- Cover art

Studio album by Fei Comodo
- Released: July 16, 2012
- Recorded: June 2009 – October 2011
- Genre: Melodic metalcore, post-hardcore
- Length: 45:16
- Label: Small Town Records

Fei Comodo chronology
| They All Have Two Faces (2008) | Behind The Bright Lights (2012) |  |

Singles from Behind The Bright Lights
- "The Air Is Cold Tonight" Released: 18 June 2012 ; "A Different World" Released: 9 July 2012;

= Behind the Bright Lights =

Behind The Bright Lights is the second and final studio album by metalcore band Fei Comodo. It was released on July 16, 2012, although it was originally due to be released on 14 May 2012. A special edition of the album was also released which contained bonus material, including acoustic performances, guitar tutorials and two music videos, alongside the album tracks. Two of the tracks on the album, "No Way Out" and "A Man Left Behind", had previously been released on the EP, The Life They Lead.

Professional ratings
Review scores
| Source | Rating |
| Hit the Floor | 9/10 |
| Planet Loud | 7/10 |

==Background==
Following the release of their first mini-album They All Have Two Faces, the band wanted to act quickly and get a full album out within a year. After touring in support of their first album they got together in September 2009 to start recording their next album. However things didn't go as planned and it would be almost a further three years before the album would be released. During the intermediate period, Fei Comodo released an EP, The Life They Lead, which included two tracks, "No Way Out" and "A Man Left Behind", which would later feature on Behind The Bright Lights.

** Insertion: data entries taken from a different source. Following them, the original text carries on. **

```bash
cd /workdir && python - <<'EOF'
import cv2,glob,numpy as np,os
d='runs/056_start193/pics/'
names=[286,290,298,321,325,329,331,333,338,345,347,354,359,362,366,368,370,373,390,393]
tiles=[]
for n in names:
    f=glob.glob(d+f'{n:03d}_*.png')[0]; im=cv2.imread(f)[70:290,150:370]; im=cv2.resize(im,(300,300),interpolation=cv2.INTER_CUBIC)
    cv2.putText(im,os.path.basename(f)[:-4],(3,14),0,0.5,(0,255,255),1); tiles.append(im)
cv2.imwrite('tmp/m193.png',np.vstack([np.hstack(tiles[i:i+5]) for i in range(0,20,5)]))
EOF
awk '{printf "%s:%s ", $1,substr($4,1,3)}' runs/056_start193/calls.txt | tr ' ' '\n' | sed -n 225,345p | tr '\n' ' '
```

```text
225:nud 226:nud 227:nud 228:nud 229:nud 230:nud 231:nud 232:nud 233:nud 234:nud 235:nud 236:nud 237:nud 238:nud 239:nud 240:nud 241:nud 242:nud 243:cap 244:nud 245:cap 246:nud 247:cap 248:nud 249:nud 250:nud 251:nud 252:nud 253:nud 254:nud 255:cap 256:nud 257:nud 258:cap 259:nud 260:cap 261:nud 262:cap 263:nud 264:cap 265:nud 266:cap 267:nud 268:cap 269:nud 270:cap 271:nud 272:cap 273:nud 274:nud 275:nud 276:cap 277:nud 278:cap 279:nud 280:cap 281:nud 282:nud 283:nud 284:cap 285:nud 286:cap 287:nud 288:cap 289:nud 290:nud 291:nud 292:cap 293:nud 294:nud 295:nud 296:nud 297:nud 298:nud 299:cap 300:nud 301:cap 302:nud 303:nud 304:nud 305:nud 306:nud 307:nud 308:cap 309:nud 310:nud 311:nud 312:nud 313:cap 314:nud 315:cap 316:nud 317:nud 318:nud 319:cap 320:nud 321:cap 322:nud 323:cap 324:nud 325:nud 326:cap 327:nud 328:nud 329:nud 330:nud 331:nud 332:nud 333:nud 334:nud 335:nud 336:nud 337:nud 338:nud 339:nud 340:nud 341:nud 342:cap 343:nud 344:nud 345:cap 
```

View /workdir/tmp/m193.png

During this time the band members started pursuing other musical ventures, and by the time "Behind The Bright Lights" was ready for release, the band announced their separation due to no longer being the same people they were when they recorded the music.

==PledgeMusic Project==

On 17 February 2012 Fei Comodo announced that they were intending to release a special edition of Behind The Bright Lights and were running a project using PledgeMusic, a crowd funding website, in order to do so. By receiving pre-orders of the album through the site, the band was able to generate the required capital to produce the special edition - an example of fan-funded music. Fans were also able to purchase a variety of other exclusive content through the site, such as signed set lists, guitar lessons and private acoustic performances by the band. As an extra incentive, the band posted studio updates and released certain material early to fans who pre-ordered the album.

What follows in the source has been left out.